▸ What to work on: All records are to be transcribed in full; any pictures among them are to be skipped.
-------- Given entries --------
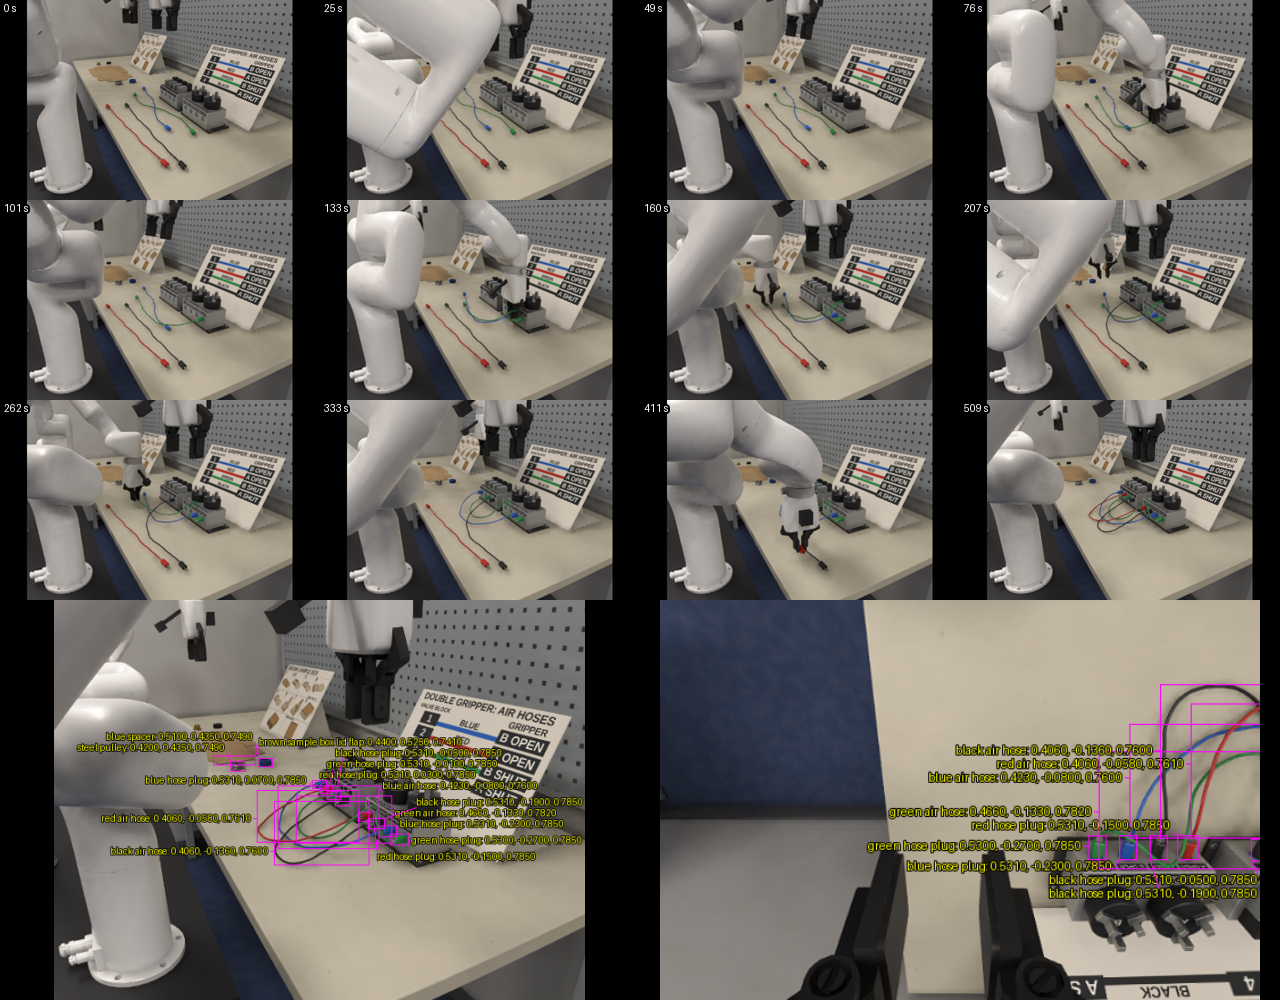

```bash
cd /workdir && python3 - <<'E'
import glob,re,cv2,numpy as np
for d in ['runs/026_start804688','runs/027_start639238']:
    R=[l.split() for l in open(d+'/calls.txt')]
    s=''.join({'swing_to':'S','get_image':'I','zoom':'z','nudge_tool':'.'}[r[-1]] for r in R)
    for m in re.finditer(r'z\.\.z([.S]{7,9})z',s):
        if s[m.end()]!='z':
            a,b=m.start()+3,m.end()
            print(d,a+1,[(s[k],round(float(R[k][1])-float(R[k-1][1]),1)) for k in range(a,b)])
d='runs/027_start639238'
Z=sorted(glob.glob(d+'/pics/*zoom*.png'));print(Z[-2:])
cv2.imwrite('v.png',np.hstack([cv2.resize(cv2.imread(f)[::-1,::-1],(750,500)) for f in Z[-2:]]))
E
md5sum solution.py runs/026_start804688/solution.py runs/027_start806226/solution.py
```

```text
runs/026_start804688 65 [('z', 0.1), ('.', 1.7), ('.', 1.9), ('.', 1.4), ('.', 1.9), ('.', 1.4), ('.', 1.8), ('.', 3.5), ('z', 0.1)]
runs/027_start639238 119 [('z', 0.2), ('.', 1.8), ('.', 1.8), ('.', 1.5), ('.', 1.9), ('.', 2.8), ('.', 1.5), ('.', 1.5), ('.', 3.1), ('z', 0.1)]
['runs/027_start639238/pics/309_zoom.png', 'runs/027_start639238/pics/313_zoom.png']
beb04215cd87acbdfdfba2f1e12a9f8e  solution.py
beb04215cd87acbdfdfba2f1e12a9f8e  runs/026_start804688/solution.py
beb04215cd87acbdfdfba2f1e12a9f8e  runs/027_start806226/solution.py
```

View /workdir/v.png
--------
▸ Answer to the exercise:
```bash
cd /workdir && python3 - <<'E'
import glob,re,cv2,numpy as np
for d in ['runs/026_start804688','runs/027_start639238']:
    R=[l.split() for l in open(d+'/calls.txt')]
    s=''.join({'swing_to':'S','get_image':'I','zoom':'z','nudge_tool':'.'}[r[-1]] for r in R)
    for m in re.finditer(r'z\.\.z([.S]{7,9})z',s):
        if s[m.end()]!='z':
            a,b=m.start()+3,m.end()
            print(d,a+1,[(s[k],round(float(R[k][1])-float(R[k-1][1]),1)) for k in range(a,b)])
d='runs/027_start639238'
Z=sorted(glob.glob(d+'/pics/*zoom*.png'));print(Z[-2:])
cv2.imwrite('v.png',np.hstack([cv2.resize(cv2.imread(f)[::-1,::-1],(750,500)) for f in Z[-2:]]))
E
md5sum solution.py runs/026_start804688/solution.py runs/027_start806226/solution.py
```

```text
runs/026_start804688 65 [('z', 0.1), ('.', 1.7), ('.', 1.9), ('.', 1.4), ('.', 1.9), ('.', 1.4), ('.', 1.8), ('.', 3.5), ('z', 0.1)]
runs/027_start639238 119 [('z', 0.2), ('.', 1.8), ('.', 1.8), ('.', 1.5), ('.', 1.9), ('.', 2.8), ('.', 1.5), ('.', 1.5), ('.', 3.1), ('z', 0.1)]
['runs/027_start639238/pics/309_zoom.png', 'runs/027_start639238/pics/313_zoom.png']
beb04215cd87acbdfdfba2f1e12a9f8e  solution.py
beb04215cd87acbdfdfba2f1e12a9f8e  runs/026_start804688/solution.py
beb04215cd87acbdfdfba2f1e12a9f8e  runs/027_start806226/solution.py
```

View /workdir/v.png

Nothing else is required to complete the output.